«Cárcel de Austria, a las afueras de Leoben»
"Egon Peitz, favor de trasladarse a su celda. La hora de ejercitarse ha terminado desde hace diez minutos".
Egon Peitz arrugó el ceño al escuchar por tercera vez su nombre salir de aquellas bocinas que lo estaban volviendo loco. El único momento del día que amaba era cuando le tocaba ir al gimnasio por dos horas enteras a quemar todas las toxinas y calorías que almacenaba diariamente en aquella prisión del demonio. Y en ese instante se encontraba haciendo abdominales conteniendo la respiración y estaba a punto de seguir haciéndolo cuando el guardia de seguridad le dio un ligero golpe en la sien con su arma. Egon alzó la mirada hacia él y sin decir una palabra, se levantó del suelo y se dejó conducir hacia su estancia de siempre. No podía quejarse tanto por la manera en la que lo trataban. Tenía suerte de haber entrado a la mejor cárcel del mundo donde la celda era mejor que la habitación de muchas personas que estaban libres. Contaba con todo lo necesario para no aburrirse: una tv, un microondas, un ropero pequeño, una cama, cafetera y muchos pequeños lujos que solo a los reos de Austria se les daba. Pero, aun así, anhelaba salir de ahí y contactar con su jefe para continuar su cometido: Secuestrar a una joven con el fin de enviarla a Rusia a prostituirse. Sonrió lobunamente al recordar su tarea final, luego de enviar a esa desdichada joven a su perdición; cada que conseguía a una chica para su jefe, le daban la mejor de todas las tareas: Asesinarla. Él, con tan solo veinticinco años de edad, ya era considerado como el mejor proxeneta de todo Austria y como era demasiado listo, no dejó que le sacaran la verdad acerca de con quién trabajaba porque no estaba dispuesto a abandonar su empleo. Le daba placer matar jovencitas con sus propias manos, pero no sin antes disfrutar de ellas hasta su último aliento.
—Peitz, entra a tu celda—lo empujó el guardia, haciendo que él diera traspiés y cayera de bruces sobre su cama. Egon se juró desde que entró, que al primer idiota que asesinaría sería al guardia que lo escoltaba del diario. Miró al guardia con recelo y observó cómo lo encerraba como un perro entre las cuatro paredes. Se dio la vuelta en la cama y miró al techo, después al reloj que estaba sobre la tv. Eran las once de la mañana y estaba comenzando su programa favorito: Bob Esponja.
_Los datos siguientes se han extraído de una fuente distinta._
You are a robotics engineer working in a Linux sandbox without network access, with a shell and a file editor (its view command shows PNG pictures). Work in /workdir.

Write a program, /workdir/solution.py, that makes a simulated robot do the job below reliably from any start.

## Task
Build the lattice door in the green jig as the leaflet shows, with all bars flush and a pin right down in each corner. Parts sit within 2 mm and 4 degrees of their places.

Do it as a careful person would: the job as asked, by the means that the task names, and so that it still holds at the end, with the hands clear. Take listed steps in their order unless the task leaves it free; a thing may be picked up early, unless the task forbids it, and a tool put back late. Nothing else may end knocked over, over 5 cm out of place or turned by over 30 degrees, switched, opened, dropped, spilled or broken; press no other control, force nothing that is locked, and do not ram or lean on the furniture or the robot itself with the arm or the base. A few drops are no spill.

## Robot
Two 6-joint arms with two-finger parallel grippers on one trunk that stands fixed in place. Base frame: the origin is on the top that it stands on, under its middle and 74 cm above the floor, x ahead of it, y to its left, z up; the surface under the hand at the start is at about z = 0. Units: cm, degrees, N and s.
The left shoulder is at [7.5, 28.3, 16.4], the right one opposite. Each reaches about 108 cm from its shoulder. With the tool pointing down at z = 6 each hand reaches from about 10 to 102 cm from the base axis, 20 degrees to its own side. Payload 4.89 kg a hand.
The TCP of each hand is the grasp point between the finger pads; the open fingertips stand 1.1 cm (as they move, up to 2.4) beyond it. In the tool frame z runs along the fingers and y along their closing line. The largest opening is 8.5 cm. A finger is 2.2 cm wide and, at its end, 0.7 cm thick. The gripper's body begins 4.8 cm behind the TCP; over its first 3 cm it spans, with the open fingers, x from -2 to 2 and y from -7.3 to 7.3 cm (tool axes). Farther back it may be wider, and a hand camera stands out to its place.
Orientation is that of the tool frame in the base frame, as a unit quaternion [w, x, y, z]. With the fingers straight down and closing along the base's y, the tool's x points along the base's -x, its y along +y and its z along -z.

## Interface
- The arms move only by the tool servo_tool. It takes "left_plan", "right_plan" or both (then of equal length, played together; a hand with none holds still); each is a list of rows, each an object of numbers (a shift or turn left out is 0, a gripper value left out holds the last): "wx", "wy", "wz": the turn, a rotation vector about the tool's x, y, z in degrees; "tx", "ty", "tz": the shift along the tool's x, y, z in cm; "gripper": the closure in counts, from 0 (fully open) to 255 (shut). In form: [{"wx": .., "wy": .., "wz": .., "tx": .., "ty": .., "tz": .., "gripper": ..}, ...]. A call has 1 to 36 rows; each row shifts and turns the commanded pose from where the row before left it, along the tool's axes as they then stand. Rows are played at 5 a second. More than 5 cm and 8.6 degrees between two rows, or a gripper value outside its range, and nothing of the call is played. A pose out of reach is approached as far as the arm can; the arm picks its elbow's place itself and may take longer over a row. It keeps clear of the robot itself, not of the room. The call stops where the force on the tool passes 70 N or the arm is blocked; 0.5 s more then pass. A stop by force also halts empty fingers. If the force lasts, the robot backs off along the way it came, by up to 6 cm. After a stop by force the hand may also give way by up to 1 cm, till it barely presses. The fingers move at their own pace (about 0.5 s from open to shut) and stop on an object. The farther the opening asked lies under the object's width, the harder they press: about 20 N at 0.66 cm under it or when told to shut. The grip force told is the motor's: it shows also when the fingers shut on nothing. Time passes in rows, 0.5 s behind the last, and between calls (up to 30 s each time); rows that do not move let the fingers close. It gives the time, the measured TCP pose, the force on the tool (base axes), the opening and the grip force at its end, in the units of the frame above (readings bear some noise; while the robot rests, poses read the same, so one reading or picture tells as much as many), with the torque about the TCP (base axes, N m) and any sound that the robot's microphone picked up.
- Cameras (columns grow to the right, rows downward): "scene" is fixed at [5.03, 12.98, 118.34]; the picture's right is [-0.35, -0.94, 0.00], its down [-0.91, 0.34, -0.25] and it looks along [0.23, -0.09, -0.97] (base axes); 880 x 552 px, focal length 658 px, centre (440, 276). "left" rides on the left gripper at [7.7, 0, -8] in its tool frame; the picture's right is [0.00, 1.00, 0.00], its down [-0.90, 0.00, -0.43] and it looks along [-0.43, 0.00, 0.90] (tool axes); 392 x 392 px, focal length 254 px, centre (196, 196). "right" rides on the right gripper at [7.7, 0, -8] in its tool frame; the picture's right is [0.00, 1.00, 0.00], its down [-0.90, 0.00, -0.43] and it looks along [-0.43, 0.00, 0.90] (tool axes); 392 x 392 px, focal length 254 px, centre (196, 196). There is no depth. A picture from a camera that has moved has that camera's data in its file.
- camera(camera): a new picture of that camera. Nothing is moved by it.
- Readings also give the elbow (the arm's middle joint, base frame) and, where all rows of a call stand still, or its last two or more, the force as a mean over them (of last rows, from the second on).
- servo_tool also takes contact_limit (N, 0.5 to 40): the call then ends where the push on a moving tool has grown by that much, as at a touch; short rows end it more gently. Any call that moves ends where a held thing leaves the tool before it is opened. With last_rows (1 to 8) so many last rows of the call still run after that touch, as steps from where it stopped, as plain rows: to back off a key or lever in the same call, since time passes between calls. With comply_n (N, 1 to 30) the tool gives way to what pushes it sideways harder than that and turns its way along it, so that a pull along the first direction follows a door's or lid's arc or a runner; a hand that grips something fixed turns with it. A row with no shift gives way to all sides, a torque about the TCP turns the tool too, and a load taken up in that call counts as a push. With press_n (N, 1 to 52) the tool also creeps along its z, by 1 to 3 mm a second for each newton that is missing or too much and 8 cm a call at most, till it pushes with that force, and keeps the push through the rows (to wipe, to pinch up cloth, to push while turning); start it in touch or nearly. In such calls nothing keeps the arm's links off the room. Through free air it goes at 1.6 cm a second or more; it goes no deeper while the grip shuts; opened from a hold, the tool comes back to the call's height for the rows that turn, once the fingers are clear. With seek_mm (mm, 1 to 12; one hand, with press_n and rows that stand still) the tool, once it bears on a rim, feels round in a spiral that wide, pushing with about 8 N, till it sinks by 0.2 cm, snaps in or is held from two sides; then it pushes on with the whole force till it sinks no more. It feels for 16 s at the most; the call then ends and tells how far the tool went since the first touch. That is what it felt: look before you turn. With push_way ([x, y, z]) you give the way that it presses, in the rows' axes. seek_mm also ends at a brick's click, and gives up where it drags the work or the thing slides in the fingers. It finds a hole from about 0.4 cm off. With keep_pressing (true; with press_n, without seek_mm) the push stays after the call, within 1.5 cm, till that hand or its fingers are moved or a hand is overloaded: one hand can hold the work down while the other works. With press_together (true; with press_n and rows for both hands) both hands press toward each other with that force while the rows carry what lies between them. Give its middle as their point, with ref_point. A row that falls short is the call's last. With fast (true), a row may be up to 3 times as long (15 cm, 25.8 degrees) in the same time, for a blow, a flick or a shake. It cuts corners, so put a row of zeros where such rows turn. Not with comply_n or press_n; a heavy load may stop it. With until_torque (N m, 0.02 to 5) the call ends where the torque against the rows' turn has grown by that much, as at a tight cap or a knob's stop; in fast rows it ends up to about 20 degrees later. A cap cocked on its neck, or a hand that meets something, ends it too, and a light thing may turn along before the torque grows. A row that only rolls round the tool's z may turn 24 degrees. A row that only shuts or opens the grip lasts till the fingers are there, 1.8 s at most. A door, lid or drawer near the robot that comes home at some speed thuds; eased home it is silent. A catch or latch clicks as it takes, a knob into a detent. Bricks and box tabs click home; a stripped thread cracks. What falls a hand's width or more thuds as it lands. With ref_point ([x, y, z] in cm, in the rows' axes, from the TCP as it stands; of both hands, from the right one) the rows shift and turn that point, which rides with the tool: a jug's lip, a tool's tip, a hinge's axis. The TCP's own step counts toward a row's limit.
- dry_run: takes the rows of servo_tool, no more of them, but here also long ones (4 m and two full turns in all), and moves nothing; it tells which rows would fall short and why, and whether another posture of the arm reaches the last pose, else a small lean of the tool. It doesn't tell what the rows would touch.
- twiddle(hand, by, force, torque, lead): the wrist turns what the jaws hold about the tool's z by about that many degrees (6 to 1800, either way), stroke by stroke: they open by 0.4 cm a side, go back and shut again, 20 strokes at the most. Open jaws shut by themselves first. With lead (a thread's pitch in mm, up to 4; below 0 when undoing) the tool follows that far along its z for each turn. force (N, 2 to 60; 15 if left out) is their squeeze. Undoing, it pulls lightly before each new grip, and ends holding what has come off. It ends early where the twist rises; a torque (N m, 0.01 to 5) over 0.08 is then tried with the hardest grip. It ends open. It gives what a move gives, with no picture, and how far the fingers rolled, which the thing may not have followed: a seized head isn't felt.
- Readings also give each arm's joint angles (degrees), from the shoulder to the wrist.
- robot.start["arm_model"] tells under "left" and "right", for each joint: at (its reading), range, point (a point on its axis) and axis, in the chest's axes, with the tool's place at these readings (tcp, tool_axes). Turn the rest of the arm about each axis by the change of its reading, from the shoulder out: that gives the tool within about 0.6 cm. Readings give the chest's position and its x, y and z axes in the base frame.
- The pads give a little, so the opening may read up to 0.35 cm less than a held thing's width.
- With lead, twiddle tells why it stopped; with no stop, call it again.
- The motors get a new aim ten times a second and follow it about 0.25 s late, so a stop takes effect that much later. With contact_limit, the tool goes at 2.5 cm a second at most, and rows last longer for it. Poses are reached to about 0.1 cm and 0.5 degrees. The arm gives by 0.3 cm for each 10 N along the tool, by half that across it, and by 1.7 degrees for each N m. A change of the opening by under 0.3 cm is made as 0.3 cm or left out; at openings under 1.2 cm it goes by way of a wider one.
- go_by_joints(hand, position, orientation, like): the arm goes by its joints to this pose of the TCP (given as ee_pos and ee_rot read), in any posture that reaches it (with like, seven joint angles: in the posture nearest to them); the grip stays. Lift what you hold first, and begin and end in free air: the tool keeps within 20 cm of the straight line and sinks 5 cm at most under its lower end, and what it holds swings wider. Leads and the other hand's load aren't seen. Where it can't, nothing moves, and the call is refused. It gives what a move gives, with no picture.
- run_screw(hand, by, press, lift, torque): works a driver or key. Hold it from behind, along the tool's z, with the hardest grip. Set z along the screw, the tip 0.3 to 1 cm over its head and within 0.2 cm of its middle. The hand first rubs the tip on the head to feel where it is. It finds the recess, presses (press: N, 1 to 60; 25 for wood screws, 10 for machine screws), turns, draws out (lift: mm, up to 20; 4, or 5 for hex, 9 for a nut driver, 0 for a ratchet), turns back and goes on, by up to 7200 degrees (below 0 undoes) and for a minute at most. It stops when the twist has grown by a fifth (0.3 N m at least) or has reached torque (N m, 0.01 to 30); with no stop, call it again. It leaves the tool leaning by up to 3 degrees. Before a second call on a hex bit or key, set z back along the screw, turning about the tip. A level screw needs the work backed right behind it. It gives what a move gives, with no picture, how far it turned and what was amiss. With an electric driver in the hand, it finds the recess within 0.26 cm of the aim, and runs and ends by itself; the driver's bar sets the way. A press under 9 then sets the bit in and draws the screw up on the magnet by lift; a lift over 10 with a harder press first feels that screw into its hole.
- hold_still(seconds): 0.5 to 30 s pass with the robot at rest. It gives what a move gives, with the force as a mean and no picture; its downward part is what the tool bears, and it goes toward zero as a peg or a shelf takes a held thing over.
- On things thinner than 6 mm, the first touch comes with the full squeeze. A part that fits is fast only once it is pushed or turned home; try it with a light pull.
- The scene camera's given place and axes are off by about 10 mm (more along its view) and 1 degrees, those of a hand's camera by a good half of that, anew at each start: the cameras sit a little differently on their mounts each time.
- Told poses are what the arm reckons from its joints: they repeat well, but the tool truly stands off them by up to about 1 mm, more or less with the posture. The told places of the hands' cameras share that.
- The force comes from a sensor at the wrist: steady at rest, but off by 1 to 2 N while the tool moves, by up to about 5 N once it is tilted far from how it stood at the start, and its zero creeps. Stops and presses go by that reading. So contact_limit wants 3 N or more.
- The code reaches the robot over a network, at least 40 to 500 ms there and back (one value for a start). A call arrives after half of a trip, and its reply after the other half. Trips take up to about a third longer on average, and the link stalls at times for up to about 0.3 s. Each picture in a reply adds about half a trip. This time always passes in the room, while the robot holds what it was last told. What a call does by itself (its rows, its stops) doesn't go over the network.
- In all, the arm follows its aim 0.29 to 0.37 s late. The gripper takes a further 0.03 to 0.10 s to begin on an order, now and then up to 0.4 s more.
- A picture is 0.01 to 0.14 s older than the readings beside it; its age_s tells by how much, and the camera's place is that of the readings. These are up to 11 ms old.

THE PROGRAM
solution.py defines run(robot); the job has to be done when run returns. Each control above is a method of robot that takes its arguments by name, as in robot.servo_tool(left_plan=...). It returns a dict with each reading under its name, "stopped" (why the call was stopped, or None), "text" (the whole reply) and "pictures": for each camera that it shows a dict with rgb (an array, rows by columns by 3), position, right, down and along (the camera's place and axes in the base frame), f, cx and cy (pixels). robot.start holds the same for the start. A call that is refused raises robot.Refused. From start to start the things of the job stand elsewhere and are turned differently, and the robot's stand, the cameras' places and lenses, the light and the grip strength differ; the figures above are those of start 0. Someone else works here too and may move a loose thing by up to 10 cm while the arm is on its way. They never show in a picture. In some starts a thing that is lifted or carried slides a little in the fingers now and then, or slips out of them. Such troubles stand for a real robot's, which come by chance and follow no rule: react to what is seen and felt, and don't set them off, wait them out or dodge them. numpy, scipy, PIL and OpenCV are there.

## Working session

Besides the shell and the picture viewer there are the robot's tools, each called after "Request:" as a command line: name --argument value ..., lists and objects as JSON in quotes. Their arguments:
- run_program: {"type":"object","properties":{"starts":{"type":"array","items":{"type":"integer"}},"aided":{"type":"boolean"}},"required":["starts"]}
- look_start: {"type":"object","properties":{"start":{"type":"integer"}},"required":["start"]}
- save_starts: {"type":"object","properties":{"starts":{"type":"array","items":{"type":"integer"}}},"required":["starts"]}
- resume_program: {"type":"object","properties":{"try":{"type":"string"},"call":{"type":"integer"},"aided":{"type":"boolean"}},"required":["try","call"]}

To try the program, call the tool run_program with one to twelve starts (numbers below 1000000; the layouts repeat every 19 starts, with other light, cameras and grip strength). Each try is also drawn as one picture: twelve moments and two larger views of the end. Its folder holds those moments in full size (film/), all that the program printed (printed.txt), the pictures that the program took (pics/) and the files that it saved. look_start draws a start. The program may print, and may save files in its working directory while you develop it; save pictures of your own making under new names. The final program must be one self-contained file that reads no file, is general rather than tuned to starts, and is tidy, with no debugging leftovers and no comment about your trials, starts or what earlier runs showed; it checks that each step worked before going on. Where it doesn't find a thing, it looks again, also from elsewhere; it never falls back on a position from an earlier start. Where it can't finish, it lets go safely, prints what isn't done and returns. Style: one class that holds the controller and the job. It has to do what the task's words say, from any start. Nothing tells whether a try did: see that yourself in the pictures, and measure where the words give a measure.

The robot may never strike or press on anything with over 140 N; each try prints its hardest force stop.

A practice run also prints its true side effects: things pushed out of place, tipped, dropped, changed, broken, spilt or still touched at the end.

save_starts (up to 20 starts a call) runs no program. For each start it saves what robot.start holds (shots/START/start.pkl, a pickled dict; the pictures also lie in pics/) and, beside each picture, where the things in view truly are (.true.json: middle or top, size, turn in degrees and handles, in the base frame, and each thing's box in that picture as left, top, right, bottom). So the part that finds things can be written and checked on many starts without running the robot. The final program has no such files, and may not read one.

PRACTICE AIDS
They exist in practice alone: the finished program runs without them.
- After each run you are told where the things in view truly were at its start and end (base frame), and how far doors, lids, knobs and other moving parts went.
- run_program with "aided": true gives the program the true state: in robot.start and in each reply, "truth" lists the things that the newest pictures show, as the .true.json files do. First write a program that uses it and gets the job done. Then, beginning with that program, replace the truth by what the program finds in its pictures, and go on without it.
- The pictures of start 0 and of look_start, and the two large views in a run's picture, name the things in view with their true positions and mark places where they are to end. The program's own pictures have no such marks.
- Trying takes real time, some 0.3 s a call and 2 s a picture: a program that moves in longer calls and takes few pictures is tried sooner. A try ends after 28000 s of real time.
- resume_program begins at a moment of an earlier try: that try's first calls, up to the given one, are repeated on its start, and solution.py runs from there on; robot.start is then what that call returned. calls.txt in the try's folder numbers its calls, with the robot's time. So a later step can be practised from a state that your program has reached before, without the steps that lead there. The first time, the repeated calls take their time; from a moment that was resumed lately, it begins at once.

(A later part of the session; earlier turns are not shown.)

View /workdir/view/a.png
Encendió la pantalla, colocó sus brazos doblados por debajo de la cabeza y disfrutó algunas horas completas de esa caricatura hasta que llegó la hora de la supervisión de higiene que hacían diariamente. Se levantó de un salto y se echó un vistazo al espejo que tenía cerca del microondas; no lucía tan mal. El corte que semanas atrás le habían otorgado le quedaba bien a pesar de estar casi rapado. Su cabello café apenas estaba tomando la forma de siempre. Lo que de verdad le atormentaba era las tremendas ojeras que adoraban sus peculiares ojos negros como la noche. Antes de ser atrapado por el FBI, podía decir que era atractivo, pero viéndose al espejo después de casi seis meses de haber sido recluido ahí y obligado a levantarse en la madrugada a ayudar a las tareas de limpieza de todo el recinto, su atractivo se deterioró.
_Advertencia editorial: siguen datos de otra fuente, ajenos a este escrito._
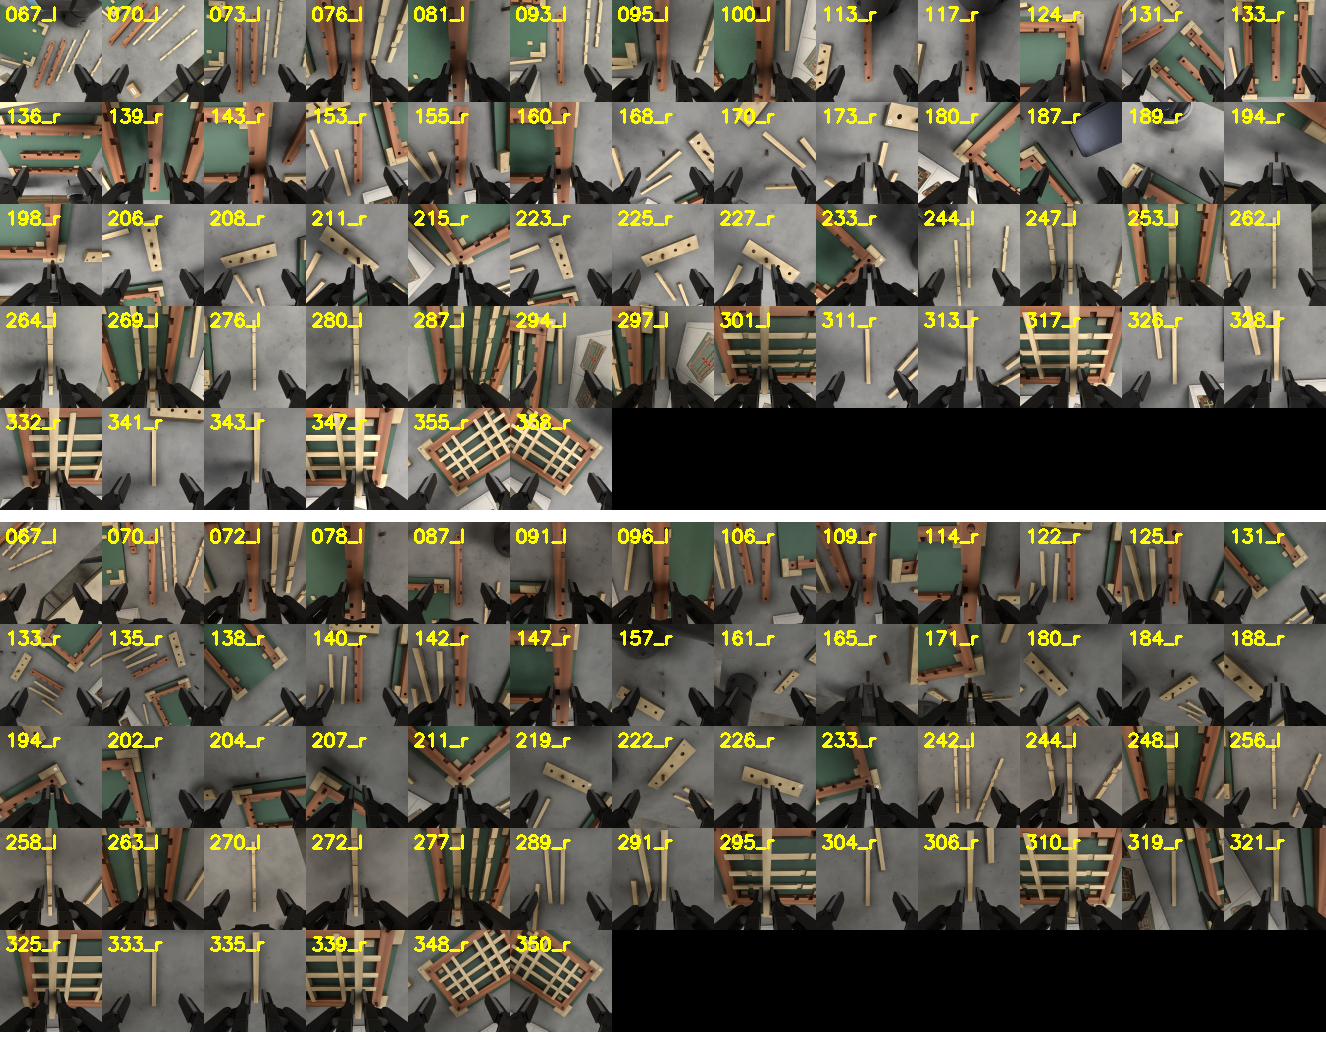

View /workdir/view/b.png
—Egon, anda. Acércate, hora de supervisión—oyó la voz femenina de la mujer encargada a esa labor. Él sonrió levemente y se aproximó a ella. Aquella mujer de edad madura era la única que lo trataba bien. Por lo que decidió matarla hasta el final, en cuanto estuviera libre.
— ¿No es suficiente con la revisión de ayer, May? —se quejó y esperó a que ella entrara. May abrió la celda y entró acompañada de su asistente, un muchacho de unos veinte años que miraba con horror a Egon, él dio un paso dentro de la celda y se plantó detrás de ella con una caja sobre las manos.
—Yo no elijo mis tiempos de trabajo—le contestó la mujer y sacó de la caja una jeringa—dame el brazo.
—Detesto las agujas—se arremangó la camisa y su pálida piel—que solía ser más bronceada—, del brazo salió a relucir en espera del pinchazo.
—Reglas son reglas—le frotó un algodón con alcohol en el sitio donde iba a pincharlo y miró una vez más a Egon, pero este desvió la mirada a la pared y ella continuó. Le enterró la punta de la aguja y extrajo unos mililitros de sangre rojísima que llenó rápidamente el frasquito—listo.
—No estoy enfermo, joder.
—Nos vemos mañana, Egon—se despidió May rápidamente y su asistente salió corriendo cuando ella comenzó a cerrar.
—Me agradas—dijo él, esbozado una sonrisa tierna, pero que segundos después se fue tornando maliciosa y perversa—y por eso te mataré al último.
Al parecer, aquella leve amenaza, May lo tomó como una broma y sonrió.
—Pasa lindo día, Egon.
Egon volvió a quedarse solo y decidió tener una siesta, ya que en ese lugar no había nada más que hacer. Al cabo de media hora, no soportó más intentar dormir cuando tenía mucha energía, por lo que se levantó y gritó a todo pulmón:
— ¡Quiero jugar baloncesto! —pero nadie respondió. Ni si quiera su guardia personal— ¿hay alguien? —volvió a gritar. No hubo respuesta. Cerró los ojos y aspiró y exhaló repetidas veces antes de perder el control— ¡ábranme! ¡Ábranme, maldita sea! —gritó durante quince minutos sin descanso hasta que comenzó a sentir que su voz se iba a apagando e iba quedándose afónico—quiero salir a jugar... —dijo en un hilo de voz. Estaba seguro que su garganta estaba a punto de sangrar.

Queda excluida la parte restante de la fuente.